For each touchpoint, ask what personal data those systems actually consume. A recommendation engine might touch browsing history and purchase records. A support bot might ingest names, order details, and whatever a frustrated customer typed into the chat. A screening tool processes the most sensitive category of all — information about identifiable job applicants. The exercise of tracing data into each system is where most teams discover they were processing more, and more sensitively, than they assumed.
Then comes the genuinely difficult skill: explaining it to non-specialists. The UK rules — and DPDP’s notice obligations — are not satisfied by accurate-but-impenetrable text. “We use machine-learning algorithms to optimise user experience” tells a customer nothing. “We use your past orders to suggest products you might like, and you can turn this off here” tells them something true and useful. The translation from engineering reality to plain English (or plain Hindi, Tamil, or Bengali) is the work, and it is best done before a regulator or an angry customer forces it.
A readiness checklist
You do not need to wait for an Indian enforcement deadline to start. Three concrete moves put you ahead of both the UK timeline and DPDP’s eventual demands.
- Inventory your AI touchpoints. Build a living register of every system — first-party or vendor — that uses automated processing on personal data. For each, record what data it touches, what it does with it, who the vendor is, and whether it makes or informs decisions about individuals. This single document is the foundation for everything else, and it doubles as your DPDP processing record.
- Draft plain-language disclosures.

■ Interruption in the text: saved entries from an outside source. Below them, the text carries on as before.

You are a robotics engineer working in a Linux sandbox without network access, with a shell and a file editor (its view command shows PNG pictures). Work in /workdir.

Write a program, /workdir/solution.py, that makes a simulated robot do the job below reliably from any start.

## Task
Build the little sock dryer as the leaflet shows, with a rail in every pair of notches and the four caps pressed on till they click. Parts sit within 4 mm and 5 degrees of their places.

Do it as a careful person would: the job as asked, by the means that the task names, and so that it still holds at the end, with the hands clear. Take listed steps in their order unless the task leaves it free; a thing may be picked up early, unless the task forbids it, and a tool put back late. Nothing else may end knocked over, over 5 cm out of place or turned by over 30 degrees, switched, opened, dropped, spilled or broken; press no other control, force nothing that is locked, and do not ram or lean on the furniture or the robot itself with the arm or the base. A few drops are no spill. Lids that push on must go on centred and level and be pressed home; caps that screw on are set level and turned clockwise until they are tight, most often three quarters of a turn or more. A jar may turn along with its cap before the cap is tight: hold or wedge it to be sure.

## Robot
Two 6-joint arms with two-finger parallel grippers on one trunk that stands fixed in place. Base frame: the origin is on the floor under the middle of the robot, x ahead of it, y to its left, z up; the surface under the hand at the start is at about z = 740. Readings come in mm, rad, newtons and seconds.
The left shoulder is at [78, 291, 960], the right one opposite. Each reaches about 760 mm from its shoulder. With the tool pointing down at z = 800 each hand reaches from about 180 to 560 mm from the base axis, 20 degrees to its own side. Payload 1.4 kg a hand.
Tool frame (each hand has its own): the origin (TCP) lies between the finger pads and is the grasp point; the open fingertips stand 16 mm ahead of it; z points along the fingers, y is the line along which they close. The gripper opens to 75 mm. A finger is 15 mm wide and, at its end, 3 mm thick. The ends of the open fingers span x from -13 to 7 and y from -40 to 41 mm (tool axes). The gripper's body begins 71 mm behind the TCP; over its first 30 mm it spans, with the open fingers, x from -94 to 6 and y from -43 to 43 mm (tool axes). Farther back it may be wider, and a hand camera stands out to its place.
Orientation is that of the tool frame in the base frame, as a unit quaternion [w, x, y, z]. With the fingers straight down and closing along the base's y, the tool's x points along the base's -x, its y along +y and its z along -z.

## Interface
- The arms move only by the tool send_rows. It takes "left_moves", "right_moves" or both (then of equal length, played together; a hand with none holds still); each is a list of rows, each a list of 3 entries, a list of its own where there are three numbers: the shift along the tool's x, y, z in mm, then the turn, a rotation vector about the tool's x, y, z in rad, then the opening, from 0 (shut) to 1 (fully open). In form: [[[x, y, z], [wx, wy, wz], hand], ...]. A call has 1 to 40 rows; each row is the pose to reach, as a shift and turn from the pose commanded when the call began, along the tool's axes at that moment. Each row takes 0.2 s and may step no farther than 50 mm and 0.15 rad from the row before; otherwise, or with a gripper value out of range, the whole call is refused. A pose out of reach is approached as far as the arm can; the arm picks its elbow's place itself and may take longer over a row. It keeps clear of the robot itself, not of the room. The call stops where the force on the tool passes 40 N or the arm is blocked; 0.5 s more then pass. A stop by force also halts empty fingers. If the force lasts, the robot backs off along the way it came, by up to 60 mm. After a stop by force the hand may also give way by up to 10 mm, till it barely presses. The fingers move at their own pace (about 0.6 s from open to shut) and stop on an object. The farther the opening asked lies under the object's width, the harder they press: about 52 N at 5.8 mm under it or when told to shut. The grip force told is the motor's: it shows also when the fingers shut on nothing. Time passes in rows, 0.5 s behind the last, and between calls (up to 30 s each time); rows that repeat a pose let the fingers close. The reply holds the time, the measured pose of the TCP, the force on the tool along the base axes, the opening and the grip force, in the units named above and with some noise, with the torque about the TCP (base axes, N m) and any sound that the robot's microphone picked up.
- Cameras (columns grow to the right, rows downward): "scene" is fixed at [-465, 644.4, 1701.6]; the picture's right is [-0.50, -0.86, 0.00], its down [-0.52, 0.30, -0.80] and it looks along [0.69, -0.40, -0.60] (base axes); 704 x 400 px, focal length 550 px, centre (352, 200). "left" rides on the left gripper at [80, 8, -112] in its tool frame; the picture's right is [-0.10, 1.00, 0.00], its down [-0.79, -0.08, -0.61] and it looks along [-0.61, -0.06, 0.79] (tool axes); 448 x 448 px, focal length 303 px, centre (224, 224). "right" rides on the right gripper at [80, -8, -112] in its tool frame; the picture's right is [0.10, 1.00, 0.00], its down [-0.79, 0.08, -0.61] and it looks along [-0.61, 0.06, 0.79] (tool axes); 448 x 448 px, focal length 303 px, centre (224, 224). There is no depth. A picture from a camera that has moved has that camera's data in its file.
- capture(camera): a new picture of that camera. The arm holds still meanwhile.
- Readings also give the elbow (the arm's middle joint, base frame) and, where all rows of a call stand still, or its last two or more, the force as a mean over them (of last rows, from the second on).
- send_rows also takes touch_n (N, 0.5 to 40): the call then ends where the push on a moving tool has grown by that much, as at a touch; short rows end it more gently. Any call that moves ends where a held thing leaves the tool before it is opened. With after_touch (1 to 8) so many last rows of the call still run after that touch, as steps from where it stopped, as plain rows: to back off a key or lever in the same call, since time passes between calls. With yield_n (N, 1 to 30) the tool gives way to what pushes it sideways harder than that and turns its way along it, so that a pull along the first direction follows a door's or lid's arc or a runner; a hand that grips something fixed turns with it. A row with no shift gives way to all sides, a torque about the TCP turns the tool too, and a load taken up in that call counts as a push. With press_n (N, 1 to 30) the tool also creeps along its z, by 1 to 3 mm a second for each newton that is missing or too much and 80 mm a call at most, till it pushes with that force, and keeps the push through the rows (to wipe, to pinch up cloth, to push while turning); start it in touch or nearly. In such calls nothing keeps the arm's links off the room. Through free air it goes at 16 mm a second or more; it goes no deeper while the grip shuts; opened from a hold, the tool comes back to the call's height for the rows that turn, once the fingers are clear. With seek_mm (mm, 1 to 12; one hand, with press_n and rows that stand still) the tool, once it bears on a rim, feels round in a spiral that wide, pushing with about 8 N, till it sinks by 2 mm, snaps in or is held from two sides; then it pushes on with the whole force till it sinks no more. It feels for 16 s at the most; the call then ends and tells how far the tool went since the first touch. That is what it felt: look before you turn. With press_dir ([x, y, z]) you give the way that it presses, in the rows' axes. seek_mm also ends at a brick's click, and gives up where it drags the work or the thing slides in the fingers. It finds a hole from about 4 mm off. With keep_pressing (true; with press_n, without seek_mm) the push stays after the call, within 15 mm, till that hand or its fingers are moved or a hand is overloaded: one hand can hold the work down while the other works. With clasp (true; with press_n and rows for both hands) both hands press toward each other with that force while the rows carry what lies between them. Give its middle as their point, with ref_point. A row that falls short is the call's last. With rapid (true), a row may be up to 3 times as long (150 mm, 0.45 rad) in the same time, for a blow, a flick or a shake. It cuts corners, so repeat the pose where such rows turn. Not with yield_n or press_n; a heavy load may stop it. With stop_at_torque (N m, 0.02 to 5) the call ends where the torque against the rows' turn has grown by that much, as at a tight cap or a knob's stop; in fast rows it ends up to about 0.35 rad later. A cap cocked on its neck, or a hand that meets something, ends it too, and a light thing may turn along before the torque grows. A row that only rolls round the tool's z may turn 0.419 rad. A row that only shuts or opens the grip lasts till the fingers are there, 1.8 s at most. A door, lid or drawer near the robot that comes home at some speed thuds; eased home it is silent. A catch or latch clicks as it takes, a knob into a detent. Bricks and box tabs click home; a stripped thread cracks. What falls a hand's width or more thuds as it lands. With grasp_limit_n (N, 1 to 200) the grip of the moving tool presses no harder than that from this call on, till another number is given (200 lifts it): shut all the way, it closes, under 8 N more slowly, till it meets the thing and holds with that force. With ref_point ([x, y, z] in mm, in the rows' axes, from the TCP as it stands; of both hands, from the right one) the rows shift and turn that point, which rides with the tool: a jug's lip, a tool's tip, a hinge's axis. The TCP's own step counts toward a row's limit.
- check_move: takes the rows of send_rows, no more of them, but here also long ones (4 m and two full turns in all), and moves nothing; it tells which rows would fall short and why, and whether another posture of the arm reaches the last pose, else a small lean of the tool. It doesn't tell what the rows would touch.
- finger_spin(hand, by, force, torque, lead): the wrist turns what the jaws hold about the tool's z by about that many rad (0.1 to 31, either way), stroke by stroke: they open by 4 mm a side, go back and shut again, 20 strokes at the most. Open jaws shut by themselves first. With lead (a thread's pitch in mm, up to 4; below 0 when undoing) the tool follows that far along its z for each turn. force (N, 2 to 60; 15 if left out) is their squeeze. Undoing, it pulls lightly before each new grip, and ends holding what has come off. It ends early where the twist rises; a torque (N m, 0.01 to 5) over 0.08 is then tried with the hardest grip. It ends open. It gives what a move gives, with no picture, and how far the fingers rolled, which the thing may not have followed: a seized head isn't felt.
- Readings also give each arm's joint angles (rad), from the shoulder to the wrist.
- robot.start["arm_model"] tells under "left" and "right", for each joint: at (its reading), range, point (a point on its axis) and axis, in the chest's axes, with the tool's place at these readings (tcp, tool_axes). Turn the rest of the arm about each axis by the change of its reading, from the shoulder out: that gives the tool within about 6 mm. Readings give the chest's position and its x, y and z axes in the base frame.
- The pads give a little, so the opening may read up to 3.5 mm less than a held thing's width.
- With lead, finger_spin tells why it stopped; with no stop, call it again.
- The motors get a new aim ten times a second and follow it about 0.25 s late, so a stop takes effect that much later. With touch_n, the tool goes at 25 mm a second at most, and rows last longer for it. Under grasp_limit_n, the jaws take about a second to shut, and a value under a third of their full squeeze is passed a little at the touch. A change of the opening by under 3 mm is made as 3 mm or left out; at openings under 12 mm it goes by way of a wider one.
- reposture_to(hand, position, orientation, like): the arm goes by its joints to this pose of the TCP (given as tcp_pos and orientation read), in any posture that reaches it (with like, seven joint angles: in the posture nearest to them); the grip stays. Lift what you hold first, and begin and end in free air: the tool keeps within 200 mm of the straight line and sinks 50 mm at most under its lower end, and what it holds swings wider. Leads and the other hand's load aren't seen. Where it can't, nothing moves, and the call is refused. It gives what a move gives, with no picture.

For each material AI touchpoint, write a short, honest explanation a non-specialist would understand: what the system does, what data it uses, what choice the individual has. Test it on someone outside your team. If they can’t explain it back to you, it isn’t plain enough. Fold these into your privacy notice rather than appending a separate, unread annexe.
- Stand up a complaints process before you’re forced to. Define a clear channel for data and AI complaints, name an owner, set a response timeline, and log what comes in. Even a lightweight version — a dedicated address, a tracked queue, a documented escalation path — puts you ahead of the field. A complaints log is also an early-warning system: patterns in what people object to will tell you where your disclosures are failing before a regulator does.
The instinct will be to file this under “foreign regulation, not our problem yet.” That instinct is expensive. The UK has effectively published a working specification for the transparency-and-accountability regime that DPDP is converging on, complete with a date. Operators who build to that specification now will meet India’s requirements as a by-product — and, more importantly, will have learned to talk to their customers about AI honestly while their competitors are still drafting evasive boilerplate. In a market growing more wary of automated systems by the month, that honesty is the moat.